文香作り、魔術っぽい
文香は、山田松香木店さんが普段から実施している調香体験の中で作ることが出来るそうだ。調香。何をするのか分からないが、大丈夫だろうか。
案内された小さな部屋は締め切られ、おそらく調香の材料が入っているであろう引き出しだらけのタンスと瓶で埋め尽くされている。何とも怪しげな部屋。
漢方薬とか魔法の薬とか作れそうだ。 一体文香はどんなものから作られているのだろうか。
その材料がこれだ。白檀、丁字、桂皮、大茴香、龍脳、山奈、甘松、(かっこう)これだ!と言われても全くピンと来ないものばかり。知っていたのは桂皮=シナモン、大茴香=中華料理の八角くらい。
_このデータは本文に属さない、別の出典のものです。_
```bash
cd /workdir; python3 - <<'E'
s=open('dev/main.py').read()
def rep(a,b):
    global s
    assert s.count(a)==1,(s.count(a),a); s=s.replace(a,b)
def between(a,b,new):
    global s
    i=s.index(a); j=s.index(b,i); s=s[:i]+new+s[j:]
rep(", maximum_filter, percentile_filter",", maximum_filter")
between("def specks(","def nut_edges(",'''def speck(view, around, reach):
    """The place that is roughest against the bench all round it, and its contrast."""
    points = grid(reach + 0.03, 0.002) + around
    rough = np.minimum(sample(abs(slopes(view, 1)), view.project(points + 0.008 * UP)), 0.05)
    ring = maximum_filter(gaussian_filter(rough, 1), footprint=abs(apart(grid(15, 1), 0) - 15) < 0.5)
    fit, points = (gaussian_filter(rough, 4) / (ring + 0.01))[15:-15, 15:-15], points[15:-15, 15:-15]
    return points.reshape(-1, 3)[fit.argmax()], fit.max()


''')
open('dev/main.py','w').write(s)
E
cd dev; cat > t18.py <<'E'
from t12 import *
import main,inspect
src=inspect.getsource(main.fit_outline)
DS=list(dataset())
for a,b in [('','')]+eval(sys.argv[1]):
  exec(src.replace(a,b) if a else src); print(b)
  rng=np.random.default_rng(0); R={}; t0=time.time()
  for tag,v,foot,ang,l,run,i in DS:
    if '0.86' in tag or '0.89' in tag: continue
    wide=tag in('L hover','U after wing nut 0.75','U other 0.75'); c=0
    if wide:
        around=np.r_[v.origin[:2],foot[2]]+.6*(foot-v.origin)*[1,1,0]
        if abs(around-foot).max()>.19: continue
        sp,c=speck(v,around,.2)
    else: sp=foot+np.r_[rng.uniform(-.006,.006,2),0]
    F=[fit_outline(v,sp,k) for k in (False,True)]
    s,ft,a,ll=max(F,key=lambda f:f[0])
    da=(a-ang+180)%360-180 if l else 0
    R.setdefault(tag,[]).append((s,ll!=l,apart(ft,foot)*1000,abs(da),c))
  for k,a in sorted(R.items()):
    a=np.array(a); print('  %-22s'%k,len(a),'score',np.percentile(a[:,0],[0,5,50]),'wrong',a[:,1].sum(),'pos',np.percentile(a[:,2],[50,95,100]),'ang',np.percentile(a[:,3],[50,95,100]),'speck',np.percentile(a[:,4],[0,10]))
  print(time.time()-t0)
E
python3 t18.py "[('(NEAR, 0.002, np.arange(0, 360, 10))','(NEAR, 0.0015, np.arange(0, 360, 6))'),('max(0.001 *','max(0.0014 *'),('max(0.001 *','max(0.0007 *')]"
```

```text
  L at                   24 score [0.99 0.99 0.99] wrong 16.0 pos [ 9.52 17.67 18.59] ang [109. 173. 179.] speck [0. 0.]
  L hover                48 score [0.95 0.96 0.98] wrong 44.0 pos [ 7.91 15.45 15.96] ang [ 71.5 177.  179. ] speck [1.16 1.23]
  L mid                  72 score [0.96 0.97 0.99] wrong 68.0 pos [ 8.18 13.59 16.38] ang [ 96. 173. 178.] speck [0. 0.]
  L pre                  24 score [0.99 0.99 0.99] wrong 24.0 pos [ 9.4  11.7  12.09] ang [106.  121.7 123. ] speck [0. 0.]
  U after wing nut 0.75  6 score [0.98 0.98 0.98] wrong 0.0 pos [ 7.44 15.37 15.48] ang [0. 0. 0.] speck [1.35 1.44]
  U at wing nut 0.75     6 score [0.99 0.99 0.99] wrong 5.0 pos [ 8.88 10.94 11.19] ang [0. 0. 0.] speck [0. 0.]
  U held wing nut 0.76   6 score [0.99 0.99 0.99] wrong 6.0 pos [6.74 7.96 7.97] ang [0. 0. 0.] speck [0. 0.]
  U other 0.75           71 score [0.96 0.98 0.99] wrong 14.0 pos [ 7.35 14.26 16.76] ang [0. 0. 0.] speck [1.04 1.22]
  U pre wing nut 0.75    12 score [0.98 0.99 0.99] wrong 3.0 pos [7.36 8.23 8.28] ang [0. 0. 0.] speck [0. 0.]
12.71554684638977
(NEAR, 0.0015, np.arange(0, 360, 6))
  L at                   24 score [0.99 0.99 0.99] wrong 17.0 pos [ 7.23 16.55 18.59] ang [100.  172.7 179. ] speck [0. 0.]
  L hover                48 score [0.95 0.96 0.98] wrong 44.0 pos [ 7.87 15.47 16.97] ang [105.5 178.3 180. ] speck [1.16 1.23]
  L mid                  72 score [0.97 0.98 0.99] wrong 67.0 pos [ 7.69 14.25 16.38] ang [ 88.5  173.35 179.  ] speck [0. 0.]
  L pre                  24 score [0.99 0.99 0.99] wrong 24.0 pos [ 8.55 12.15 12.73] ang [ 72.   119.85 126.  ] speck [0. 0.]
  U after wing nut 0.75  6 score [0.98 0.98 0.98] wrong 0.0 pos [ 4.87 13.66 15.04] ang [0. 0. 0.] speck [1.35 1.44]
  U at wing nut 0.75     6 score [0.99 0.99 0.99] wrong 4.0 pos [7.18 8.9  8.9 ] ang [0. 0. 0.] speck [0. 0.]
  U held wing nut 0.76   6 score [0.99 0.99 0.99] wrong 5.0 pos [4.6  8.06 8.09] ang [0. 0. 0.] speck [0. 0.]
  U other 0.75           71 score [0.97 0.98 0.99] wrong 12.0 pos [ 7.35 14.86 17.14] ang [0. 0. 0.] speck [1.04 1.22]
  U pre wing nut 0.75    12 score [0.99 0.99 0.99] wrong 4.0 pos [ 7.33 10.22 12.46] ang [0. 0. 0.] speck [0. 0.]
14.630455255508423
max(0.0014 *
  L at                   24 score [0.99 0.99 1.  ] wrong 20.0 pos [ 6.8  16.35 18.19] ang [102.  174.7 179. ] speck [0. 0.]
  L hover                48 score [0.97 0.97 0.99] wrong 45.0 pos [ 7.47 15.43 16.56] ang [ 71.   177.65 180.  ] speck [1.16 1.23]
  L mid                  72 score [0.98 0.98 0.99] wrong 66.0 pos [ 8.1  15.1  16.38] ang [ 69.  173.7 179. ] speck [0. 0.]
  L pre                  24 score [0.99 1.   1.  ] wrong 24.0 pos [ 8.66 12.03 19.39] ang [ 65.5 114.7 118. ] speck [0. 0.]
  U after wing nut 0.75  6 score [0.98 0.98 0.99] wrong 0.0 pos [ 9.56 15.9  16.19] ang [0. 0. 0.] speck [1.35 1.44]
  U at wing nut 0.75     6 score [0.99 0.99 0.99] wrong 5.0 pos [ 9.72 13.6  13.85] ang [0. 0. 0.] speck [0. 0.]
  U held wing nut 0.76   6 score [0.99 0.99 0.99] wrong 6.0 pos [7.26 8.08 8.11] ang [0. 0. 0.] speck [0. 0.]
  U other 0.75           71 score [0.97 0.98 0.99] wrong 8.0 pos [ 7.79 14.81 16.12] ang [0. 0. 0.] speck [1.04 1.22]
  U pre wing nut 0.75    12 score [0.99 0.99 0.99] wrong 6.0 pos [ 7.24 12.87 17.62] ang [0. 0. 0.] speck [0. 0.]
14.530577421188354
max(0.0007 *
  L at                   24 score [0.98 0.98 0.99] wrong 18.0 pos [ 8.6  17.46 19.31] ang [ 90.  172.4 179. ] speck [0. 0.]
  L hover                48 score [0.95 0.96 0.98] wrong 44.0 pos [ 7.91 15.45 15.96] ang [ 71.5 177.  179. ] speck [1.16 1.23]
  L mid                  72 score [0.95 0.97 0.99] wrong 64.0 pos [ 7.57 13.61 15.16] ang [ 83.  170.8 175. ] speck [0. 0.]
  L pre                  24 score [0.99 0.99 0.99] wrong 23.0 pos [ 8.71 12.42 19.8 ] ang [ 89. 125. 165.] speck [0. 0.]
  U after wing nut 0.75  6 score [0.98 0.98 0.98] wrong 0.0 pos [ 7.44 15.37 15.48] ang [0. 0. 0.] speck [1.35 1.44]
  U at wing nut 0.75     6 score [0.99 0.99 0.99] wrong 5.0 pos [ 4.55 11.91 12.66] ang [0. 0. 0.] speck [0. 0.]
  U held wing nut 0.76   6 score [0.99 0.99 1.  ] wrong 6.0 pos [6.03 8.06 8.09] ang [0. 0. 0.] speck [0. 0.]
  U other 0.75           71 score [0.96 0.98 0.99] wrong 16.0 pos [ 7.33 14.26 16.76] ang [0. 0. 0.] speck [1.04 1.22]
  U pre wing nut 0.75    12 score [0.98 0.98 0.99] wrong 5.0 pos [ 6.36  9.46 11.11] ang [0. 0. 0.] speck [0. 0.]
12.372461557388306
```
なんだか分からない材料を一つ一つ触って、嗅いで、感じながら説明してくれる。今回使うものをおおざっぱに言うと、良い香りのする植物を乾燥させたもの。そんなにシンプルなもので出来てるのか。
香りを表す言葉は辛い、酸っぱい、甘い、苦い、しょっぱい
そして作り方はと言えばとても簡単で材料を混ぜ合わせるだけ。特に手を加えることもない。それだけに奥が深かった。
まずはベースとなる香りを作るために一つ一つ素材の匂いを嗅ぎ、指示通りの量を入れていく。その説明の言葉が面白い。
「これは苦いですけれど香りに幅を持たせるために使います」 「酸っぱいので香りに広がりが出てきます」 「辛いものを入れると骨格がしっかりしますよ」
などという感じで香りの表現が独特で聞いていて面白い。混ぜ合わせると複雑で奥深い香りが多いためだろうか。
その的確でユニークな表現にうなったのだが、香りを楽しむ香道の世界では普通の事らしく「辛酸甘苦鹹」の味覚と同じ、五味で表されるそうだ。
日常生活を送っていれば接する様々な匂いが香道をたしなんでいる人には甘い、辛い、しょっぱい、酸っぱい、苦い。で表現出来る。香りにも普段感じているのと違う切り口がある事に驚かされる。
でも、甘い香りや酸っぱい香りはまだ想像できるが、しょっぱい香りというのは全く想像がつかない。しょっぱいのって具体的にはどんな香りなのかと伺うと
「よく言われるのは手ぬぐいに汗がしみこんだ匂いですね」との事。
食事だけでなく香りも塩分控えめで生きていきたいと思う。